Os feedbacks que têm recebido, quer de associados, quer da população em geral, ajudou a tomar esta decisão. Contudo, José Diogo Silva, lembrou que “cortar o trânsito, por si só, não é suficiente para trazer o bem-estar dos vimaranenses a nível pedonal ao centro histórico”.

Neste sentido, a AVH irá apresentar um documento ao município sobre “soluções de melhoramento pedonal, quer no centro histórico, quer na zona tampão”, uma vez que a zona pedonal do centro histórico “tem que ficar bem definida e tem que criar mais conforto a quem nos visita”.

Na perspetiva do presidente da AVH, é necessário falar, por exemplo, na organização das esplanadas e em reformulações que, “a nível monetário, são insignificativas para o município e que vão melhorar muito a vida dos associados, dos clientes e de todos os vimaranenses”.

Apesar de a decisão estar tomada, tal como anunciou Domingos Bragança, José Diogo Silva acredita que irá haver um trabalho de auscultação dos agentes comerciais e económicos a fim de “encontrar soluções para um ou outro problema que podem ainda não estar resolvidos”.

“Está na altura de arriscar e tomar uma decisão diferente daquilo que tem sido tomada. Esta é a nossa posição e, se no futuro, esta posição se revelar incorreta ou errada, assumiremos a posição que tomamos”, afirmou.

José Diogo Silva desafia Associação de Comércio Tradicional

A AVH tem recebido algum feedback de vimaranenses e “eles próprios dizem que virão mais vezes ao centro da cidade se este tiver mais condições de pedonalização”. “São eles os nossos clientes e o nosso público e é para eles que trabalhamos e tentamos melhorar”, frisa José Diogo Silva, justificando que, “se uma larga franja de vimaranenses acha que isto é o melhor para a sua cidade, temos que aceitar as razões e lutar por isso mesmo”.

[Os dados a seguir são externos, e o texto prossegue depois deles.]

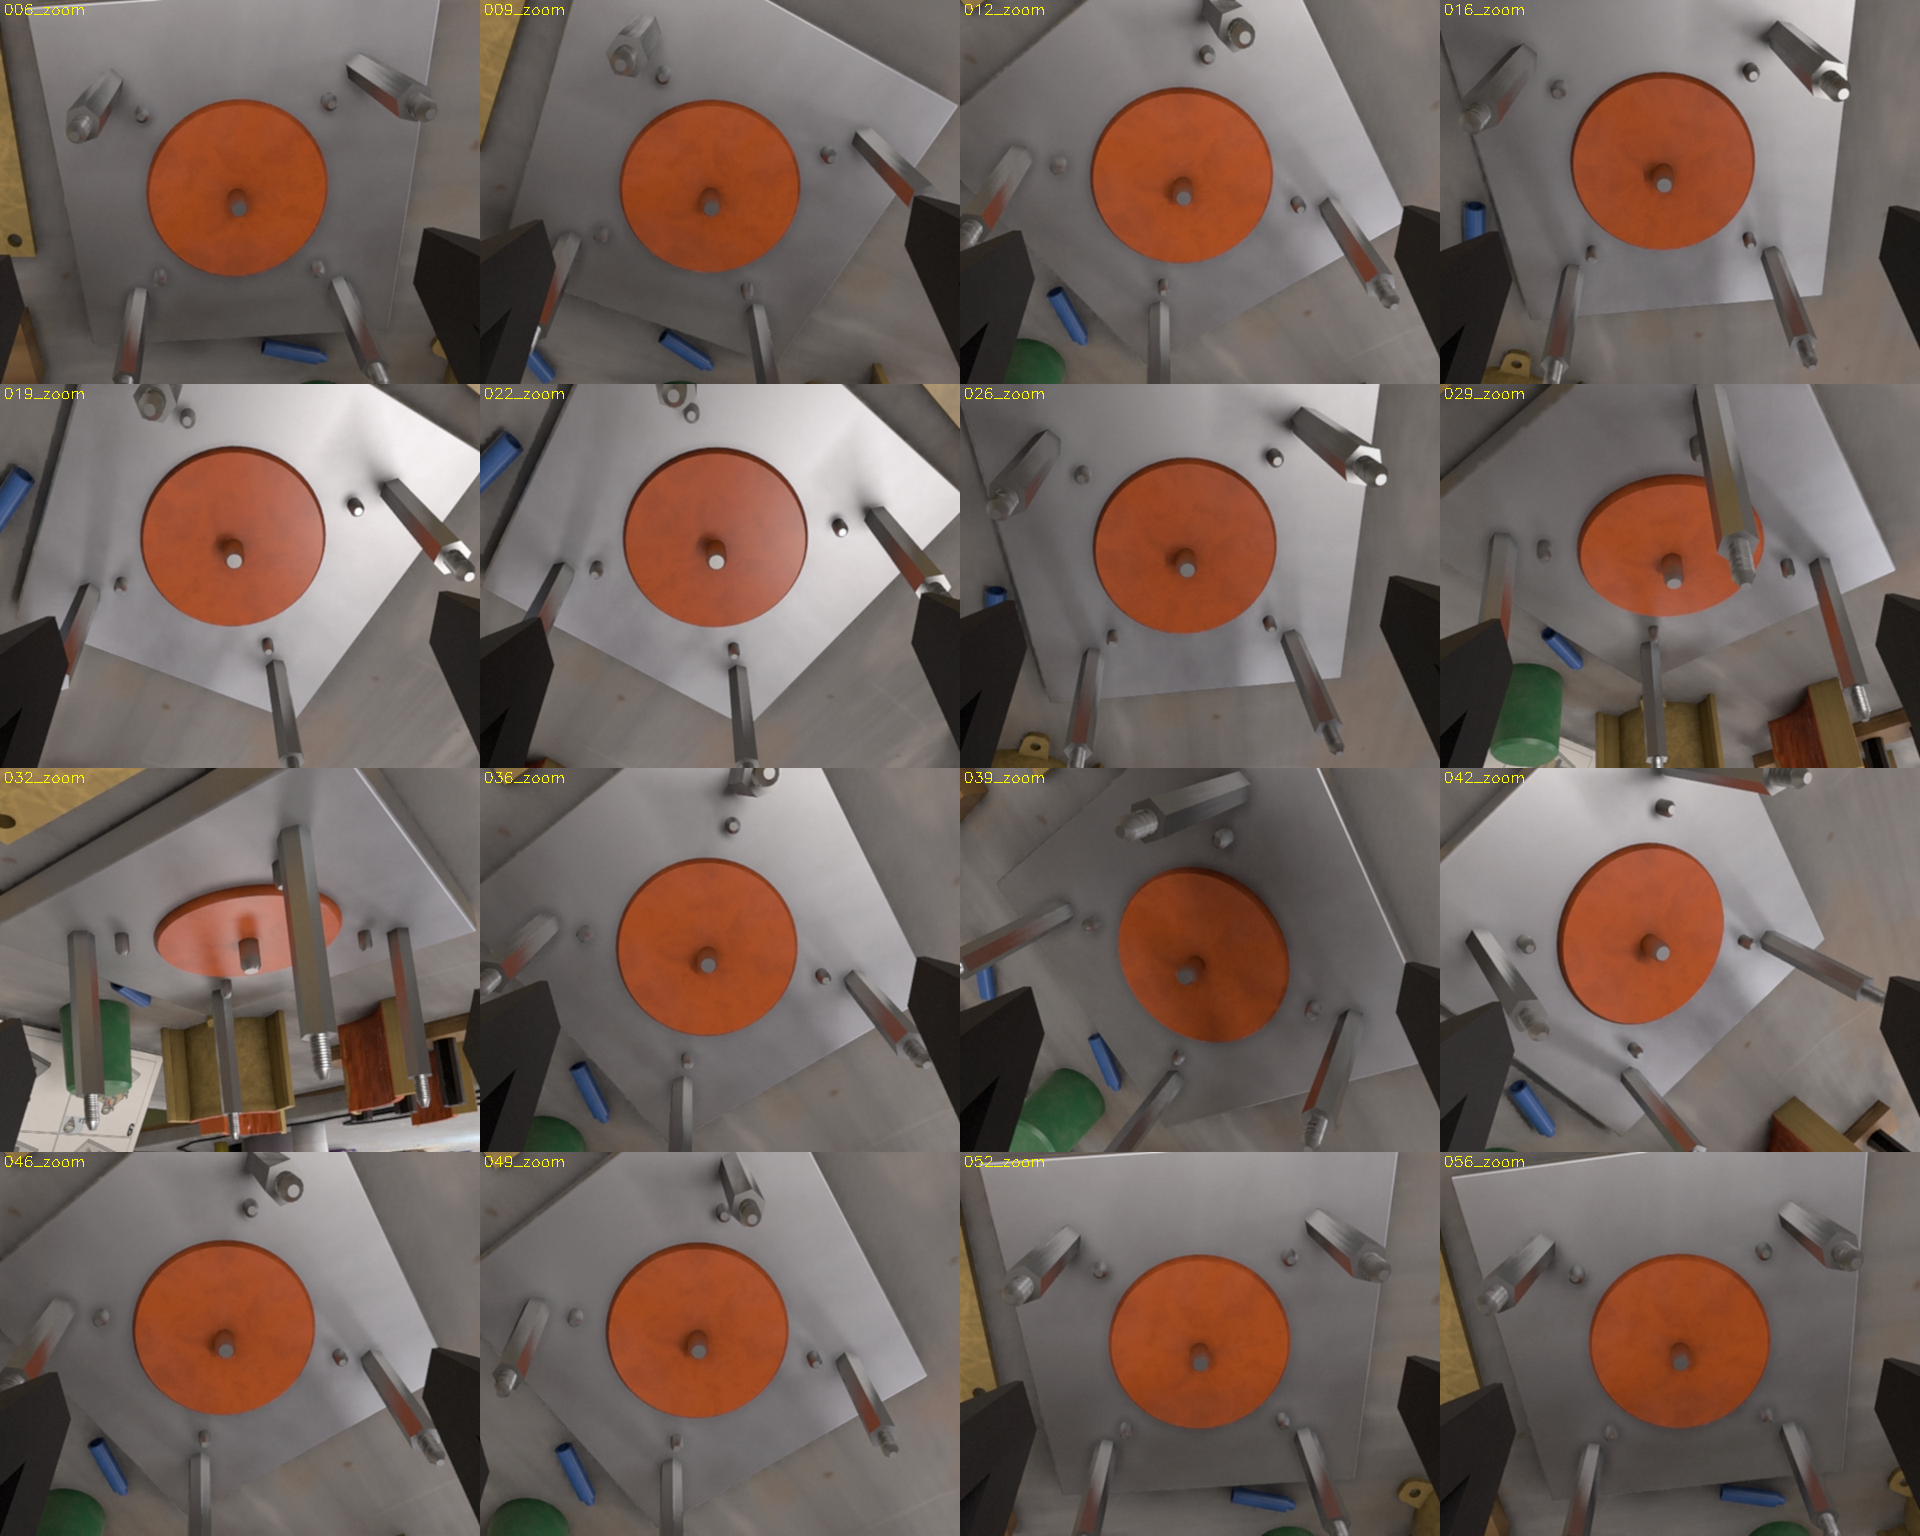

A Associação do Comércio Tradicional de Guimarães (ACTG), por sua vez, já manifestou “estupefação e enorme preocupação” com a decisão anunciada, tendo realizado um inquérito, porta a porta, no centro histórico e no centro histórico a 300 comerciantes. “99% eram contra o corte de trânsito”, referiu a associação em comunicado.

José Diogo Silva desafiou, assim, a ACT a revelar os dados desse inquérito, “com números exatos, com os estabelecimentos e opiniões, pondo cá fora esse documento”. Não sendo o comércio tradicional a sua área, o presidente da AVH deu o exemplo da praça de Donães que, “após a requalificação, tem negócios a crescer e pessoas a ir para o local”.